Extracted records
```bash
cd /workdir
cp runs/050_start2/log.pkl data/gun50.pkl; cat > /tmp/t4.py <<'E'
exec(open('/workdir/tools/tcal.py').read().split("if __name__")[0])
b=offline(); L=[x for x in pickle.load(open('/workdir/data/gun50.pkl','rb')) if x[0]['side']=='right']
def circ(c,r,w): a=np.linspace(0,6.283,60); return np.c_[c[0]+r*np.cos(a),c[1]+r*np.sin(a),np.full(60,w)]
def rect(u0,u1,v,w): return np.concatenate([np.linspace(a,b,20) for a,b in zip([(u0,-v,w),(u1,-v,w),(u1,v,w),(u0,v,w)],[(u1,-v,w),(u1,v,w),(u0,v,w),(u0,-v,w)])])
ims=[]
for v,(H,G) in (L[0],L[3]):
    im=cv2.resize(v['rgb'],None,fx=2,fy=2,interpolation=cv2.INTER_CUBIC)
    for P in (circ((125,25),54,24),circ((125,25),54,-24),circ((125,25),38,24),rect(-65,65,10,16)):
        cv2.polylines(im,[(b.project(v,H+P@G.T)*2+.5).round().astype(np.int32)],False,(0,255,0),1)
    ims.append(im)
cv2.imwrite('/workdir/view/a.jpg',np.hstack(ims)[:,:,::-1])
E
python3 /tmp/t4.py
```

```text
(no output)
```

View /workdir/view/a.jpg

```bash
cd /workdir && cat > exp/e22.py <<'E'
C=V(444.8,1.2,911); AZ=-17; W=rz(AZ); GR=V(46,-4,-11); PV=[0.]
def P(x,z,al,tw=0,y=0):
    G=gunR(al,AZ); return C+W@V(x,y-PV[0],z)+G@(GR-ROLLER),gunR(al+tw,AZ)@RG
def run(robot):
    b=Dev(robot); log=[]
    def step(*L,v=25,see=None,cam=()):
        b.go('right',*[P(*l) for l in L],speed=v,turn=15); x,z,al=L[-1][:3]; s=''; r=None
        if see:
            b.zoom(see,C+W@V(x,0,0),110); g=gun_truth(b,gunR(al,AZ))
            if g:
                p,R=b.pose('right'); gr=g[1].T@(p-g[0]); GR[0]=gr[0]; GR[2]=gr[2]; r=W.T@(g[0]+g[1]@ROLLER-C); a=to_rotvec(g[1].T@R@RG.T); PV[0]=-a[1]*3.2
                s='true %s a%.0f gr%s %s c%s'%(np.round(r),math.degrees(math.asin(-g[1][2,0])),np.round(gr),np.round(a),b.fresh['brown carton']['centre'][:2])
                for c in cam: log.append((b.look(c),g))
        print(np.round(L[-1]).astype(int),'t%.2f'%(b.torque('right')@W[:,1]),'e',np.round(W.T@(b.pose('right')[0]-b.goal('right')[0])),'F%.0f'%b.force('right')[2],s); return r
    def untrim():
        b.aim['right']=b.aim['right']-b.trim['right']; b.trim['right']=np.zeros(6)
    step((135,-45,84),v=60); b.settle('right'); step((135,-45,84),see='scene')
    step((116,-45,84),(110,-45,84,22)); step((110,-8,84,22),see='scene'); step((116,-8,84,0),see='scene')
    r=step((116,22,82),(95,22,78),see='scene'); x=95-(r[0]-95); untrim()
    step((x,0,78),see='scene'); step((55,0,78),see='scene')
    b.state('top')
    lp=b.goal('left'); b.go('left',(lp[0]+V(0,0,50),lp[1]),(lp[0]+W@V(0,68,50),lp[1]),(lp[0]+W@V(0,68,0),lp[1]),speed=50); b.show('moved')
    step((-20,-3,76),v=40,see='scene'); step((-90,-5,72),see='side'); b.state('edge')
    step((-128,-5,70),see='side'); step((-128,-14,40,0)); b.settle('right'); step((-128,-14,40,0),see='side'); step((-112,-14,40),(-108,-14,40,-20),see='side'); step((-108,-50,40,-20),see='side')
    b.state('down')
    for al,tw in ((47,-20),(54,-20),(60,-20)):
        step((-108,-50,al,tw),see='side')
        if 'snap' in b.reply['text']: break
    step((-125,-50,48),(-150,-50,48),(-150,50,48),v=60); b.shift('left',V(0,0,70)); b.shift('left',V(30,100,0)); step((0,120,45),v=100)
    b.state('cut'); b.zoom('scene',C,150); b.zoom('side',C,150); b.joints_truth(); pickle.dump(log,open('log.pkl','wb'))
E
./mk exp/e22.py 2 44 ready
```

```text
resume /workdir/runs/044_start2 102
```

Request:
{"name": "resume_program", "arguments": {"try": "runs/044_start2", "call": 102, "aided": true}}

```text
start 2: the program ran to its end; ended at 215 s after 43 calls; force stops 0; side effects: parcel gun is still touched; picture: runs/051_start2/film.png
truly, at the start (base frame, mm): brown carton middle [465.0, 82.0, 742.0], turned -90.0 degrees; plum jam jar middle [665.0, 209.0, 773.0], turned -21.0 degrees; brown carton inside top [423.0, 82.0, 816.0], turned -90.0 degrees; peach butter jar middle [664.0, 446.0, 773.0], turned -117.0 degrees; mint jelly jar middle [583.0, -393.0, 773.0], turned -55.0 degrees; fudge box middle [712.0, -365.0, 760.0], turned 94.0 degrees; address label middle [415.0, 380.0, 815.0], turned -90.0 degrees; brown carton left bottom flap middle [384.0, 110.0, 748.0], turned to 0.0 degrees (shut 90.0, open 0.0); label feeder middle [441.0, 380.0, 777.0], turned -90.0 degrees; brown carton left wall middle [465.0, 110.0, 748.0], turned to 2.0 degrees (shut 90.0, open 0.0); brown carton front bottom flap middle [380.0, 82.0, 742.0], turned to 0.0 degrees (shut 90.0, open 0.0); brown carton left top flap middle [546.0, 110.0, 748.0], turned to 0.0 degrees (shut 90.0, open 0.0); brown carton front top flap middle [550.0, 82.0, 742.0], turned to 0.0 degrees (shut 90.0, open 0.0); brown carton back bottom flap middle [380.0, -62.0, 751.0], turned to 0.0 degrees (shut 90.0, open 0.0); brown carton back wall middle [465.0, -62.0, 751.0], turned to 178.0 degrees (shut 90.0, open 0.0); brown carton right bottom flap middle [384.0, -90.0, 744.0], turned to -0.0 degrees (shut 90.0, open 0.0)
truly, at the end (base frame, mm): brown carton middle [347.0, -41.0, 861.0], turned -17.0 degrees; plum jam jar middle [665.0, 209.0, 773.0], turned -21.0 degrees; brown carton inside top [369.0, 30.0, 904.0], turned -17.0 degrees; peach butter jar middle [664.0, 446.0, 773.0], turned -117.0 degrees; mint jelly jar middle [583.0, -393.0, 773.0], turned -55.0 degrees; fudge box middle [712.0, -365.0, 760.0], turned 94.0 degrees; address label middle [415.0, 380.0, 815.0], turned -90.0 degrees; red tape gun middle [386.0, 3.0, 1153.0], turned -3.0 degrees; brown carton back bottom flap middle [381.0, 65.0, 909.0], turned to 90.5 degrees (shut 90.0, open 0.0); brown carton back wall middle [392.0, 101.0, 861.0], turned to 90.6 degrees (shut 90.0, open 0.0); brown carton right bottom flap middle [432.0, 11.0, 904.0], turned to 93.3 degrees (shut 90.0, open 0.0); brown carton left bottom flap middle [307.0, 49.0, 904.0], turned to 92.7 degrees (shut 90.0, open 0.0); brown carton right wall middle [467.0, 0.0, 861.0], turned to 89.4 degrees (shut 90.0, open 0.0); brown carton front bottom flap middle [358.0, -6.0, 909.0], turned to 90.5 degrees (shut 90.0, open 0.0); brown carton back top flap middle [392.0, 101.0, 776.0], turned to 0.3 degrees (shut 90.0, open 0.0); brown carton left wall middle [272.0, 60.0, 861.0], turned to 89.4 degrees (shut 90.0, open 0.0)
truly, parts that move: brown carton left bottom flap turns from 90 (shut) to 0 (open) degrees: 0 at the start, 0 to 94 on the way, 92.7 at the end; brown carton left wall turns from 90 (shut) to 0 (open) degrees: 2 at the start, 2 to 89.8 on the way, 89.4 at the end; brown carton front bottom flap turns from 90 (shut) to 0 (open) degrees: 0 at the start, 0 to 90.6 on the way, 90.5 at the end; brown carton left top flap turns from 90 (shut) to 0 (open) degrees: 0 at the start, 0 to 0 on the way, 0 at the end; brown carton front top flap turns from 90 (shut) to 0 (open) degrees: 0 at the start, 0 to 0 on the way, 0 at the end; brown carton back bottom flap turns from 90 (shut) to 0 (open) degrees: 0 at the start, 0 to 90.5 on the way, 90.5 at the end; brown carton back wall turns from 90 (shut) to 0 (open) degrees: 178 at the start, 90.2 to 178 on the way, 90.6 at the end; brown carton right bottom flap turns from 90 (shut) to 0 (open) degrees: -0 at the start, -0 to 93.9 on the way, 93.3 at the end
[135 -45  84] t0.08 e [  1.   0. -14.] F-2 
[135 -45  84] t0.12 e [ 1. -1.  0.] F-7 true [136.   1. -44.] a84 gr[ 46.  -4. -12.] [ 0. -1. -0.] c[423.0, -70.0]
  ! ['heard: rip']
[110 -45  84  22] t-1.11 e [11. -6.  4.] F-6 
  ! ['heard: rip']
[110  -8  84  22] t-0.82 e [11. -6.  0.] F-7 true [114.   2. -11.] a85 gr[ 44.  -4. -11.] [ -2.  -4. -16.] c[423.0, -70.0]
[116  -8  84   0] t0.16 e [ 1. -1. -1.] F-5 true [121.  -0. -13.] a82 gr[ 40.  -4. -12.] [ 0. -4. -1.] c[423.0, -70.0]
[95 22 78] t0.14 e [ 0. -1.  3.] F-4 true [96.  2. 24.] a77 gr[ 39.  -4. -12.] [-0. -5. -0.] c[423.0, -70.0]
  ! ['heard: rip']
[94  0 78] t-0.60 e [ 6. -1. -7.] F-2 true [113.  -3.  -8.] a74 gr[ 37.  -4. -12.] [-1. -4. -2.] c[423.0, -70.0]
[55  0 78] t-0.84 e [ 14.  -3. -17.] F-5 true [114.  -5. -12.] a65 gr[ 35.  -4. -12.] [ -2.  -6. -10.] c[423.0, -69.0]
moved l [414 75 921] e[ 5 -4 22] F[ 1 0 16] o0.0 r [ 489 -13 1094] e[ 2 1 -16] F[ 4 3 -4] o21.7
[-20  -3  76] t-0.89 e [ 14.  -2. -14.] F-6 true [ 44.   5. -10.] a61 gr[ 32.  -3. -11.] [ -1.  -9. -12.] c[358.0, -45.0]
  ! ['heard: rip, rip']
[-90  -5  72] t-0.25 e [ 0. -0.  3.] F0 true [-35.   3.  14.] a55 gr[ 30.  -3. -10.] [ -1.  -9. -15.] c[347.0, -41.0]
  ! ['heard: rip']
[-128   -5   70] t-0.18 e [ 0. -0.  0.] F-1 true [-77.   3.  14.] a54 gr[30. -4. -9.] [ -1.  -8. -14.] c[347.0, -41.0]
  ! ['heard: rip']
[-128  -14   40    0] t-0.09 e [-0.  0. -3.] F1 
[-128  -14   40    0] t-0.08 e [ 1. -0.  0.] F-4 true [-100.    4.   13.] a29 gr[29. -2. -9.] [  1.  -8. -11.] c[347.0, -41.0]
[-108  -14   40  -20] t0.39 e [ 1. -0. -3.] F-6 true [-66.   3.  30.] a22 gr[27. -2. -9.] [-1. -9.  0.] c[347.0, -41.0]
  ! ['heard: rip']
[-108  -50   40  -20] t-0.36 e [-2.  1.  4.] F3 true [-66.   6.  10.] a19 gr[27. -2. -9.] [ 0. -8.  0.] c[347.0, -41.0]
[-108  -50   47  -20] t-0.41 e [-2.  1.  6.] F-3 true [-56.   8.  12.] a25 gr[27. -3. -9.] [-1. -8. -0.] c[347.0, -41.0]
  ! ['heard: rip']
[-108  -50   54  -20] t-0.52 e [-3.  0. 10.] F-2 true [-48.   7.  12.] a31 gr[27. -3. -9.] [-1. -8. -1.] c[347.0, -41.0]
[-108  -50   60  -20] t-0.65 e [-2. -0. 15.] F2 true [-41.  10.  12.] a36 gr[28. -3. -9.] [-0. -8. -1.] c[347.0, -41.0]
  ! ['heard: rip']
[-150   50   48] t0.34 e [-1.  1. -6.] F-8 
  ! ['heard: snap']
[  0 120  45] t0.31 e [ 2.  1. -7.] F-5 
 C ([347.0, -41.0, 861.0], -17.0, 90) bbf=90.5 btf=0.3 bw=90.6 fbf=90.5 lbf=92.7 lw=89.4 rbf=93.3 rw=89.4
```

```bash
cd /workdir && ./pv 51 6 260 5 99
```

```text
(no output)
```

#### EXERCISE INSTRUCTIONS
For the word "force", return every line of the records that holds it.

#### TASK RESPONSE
        print(np.round(L[-1]).astype(int),'t%.2f'%(b.torque('right')@W[:,1]),'e',np.round(W.T@(b.pose('right')[0]-b.goal('right')[0])),'F%.0f'%b.force('right')[2],s); return r
start 2: the program ran to its end; ended at 215 s after 43 calls; force stops 0; side effects: parcel gun is still touched; picture: runs/051_start2/film.png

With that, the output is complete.